Я понимал, что необходимо сокрушить это войско перед тем, как заняться чем-то другим. После того как мои строители соорудили легкие катапульты для пробивания стен близлежащих городов, мы прогнали врага с берега реки камнями, железными копьями и стрелами, затем переправились на уже готовых больших плотах. Нам не приходилось долго их искать или долго ждать их бешеных налетов. Это были дикие скифы, не те, оседлые, которых мы сокрушали в их городах, окруженных глинобитными стенами, и таких искусных стрелков из лука я еще не знал. Они умели стрелять с чрезвычайной быстротой и точностью, и у нас только небольшая горстка людей имела представление о мощи их сильно изогнутых луков из рога и кости, и среди них был я, поскольку имел такой лук с юношеских лет.
Когда в их колчанах кончились стрелы, они кидались на нас с ножами, дрогнув, отступали, чтобы броситься на нас снова, строя ужасные гримасы и издавая пугающие вопли. Они прежде всего нападали на нашу вспомогательную кавалерию и фалангу, которые несли тяжелые потери; им на помощь приходили другие всадники и цепляющиеся за стремена пехотинцы, но и эти тоже не могли обратить в бегство этих белокурых демонов, наводивших ужас на караваны и города. И только насев на их левый фланг пехотой и кавалерией, я добился перелома в ходе сражения. Успех быстро разрастался, мы косили их направо и налево, пока наконец они не поняли, что мы им не по зубам. Те, кто остался в живых, дрогнули и побежали.

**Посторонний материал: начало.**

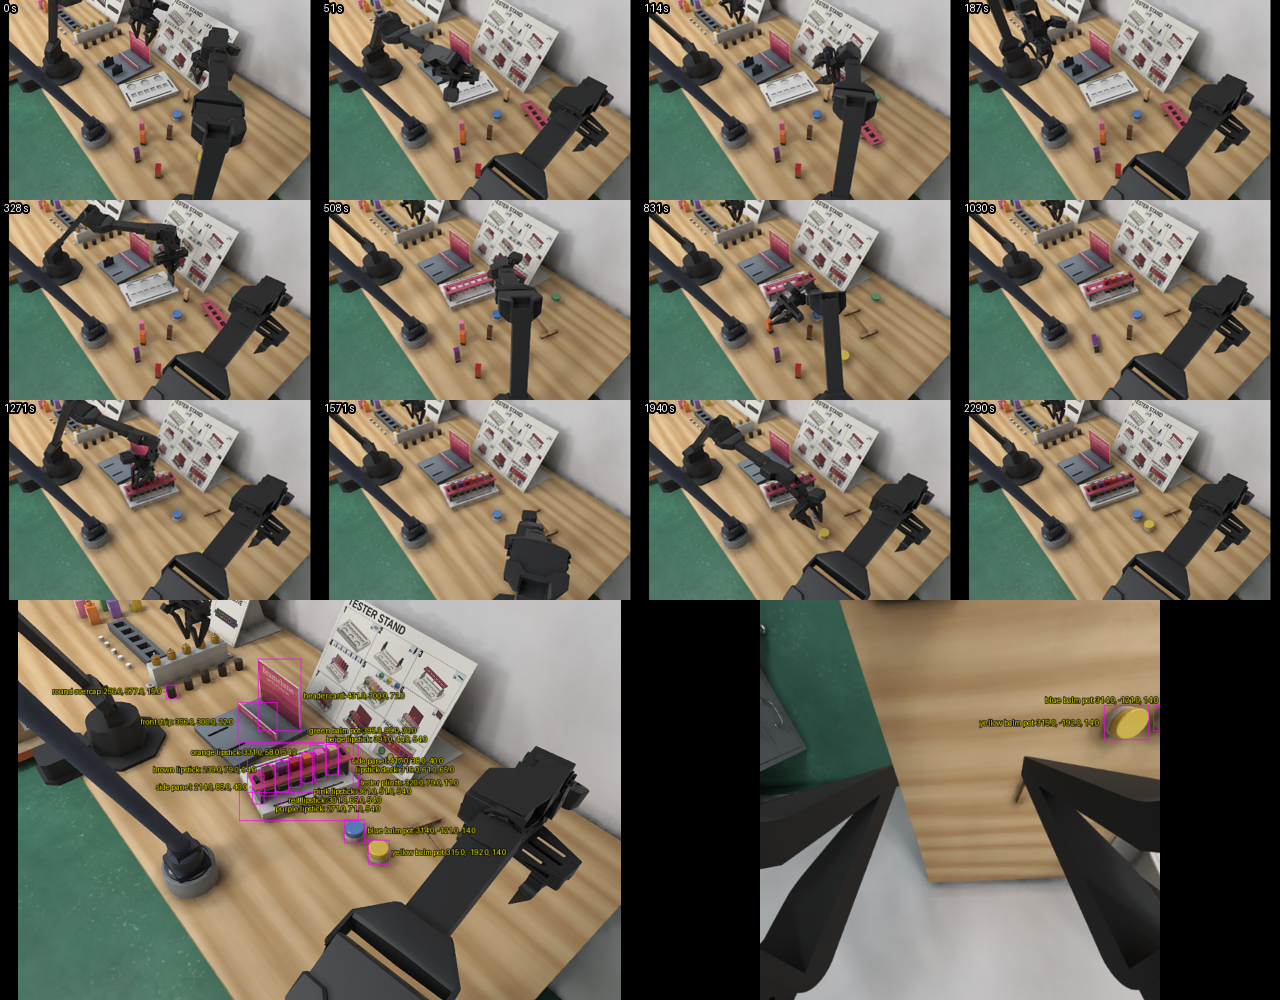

Я еще полностью не осознавал, как эта победа может отразиться на моем положении в Бактрии и Согдиане. Гонясь за скифами по жаре, я пил скверную воду, от которой заболел желудком, и, когда прибыло посольство от скифского царя, я лежал слабый и больной. Это был, конечно, не истинный царь, просто главный вождь сотни кланов, и какой-то раб, умевший писать по-гречески, начертал его многословные извинения за нападение тех, кого он считал степными разбойниками, и просил принять себя и свои кланы под мое начало. И что еще важнее, быстро разлетелась весть, что я нанес сильное поражение численно превосходящим меня диким скифам, которых все азиатские народы считали непобедимыми. Этот поворот событий принес мне внезапное излечение от дизентерии, против которой мои лекари оказались беспомощными.
Я прекрасно понимал, что скифы снова нападут при моей первой же кажущейся слабости; но мое положение было ненадежным, что мог бы сообразить любой даже тупоголовый военачальник: с севера подступали пустынные степи, на юге широкий размах приобрело восстание, и я был заперт в горах.
Поэтому я отвечал учтиво, что буду рад сохранению мира на границе. Тем временем Спитамена, осадившего маракандскую крепость, один раз отбросили, что не помешало ему навалиться на нее снова, и только когда я лично пошел к ней на выручку, он снял осаду и ушел в Базары,[56] столицу Согдии.
Тут опять фортуна повернула свое колесо или любящие меня боги занялись другими делами, ибо большое подразделение моей армии — всадники и фаланга под неумелым руководством Фарнуха — подверглось на открытой равнине нападению согдийцев, которыми командовал талантливый Спитамен, и я потерпел самое кровавое поражение за все годы войны. Вина была моя: я назначил Фарнуха командующим этого подразделения по какой-то причине, мне самому неизвестной, если не считать того, что он был среди первых македонцев,[57] которые воздавали мне все царские почести.